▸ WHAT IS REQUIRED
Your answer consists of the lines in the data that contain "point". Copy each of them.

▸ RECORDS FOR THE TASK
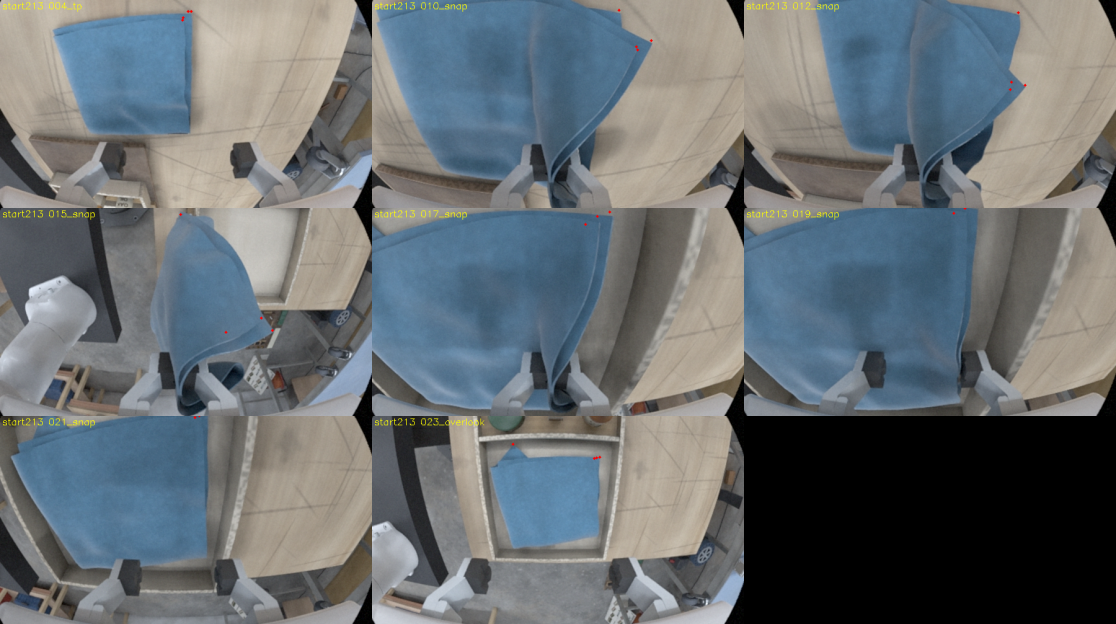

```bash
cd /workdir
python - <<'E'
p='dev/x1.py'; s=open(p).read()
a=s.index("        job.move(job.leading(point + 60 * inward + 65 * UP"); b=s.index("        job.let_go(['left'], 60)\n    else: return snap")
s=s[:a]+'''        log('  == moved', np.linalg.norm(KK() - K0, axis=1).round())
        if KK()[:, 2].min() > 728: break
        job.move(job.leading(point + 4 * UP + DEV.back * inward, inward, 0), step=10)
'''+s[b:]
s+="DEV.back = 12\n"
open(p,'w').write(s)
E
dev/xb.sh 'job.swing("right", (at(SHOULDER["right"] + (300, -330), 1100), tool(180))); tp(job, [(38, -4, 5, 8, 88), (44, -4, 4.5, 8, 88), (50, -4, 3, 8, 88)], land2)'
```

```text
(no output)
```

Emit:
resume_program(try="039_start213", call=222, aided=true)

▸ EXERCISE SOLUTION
a=s.index("        job.move(job.leading(point + 60 * inward + 65 * UP"); b=s.index("        job.let_go(['left'], 60)\n    else: return snap")
        job.move(job.leading(point + 4 * UP + DEV.back * inward, inward, 0), step=10)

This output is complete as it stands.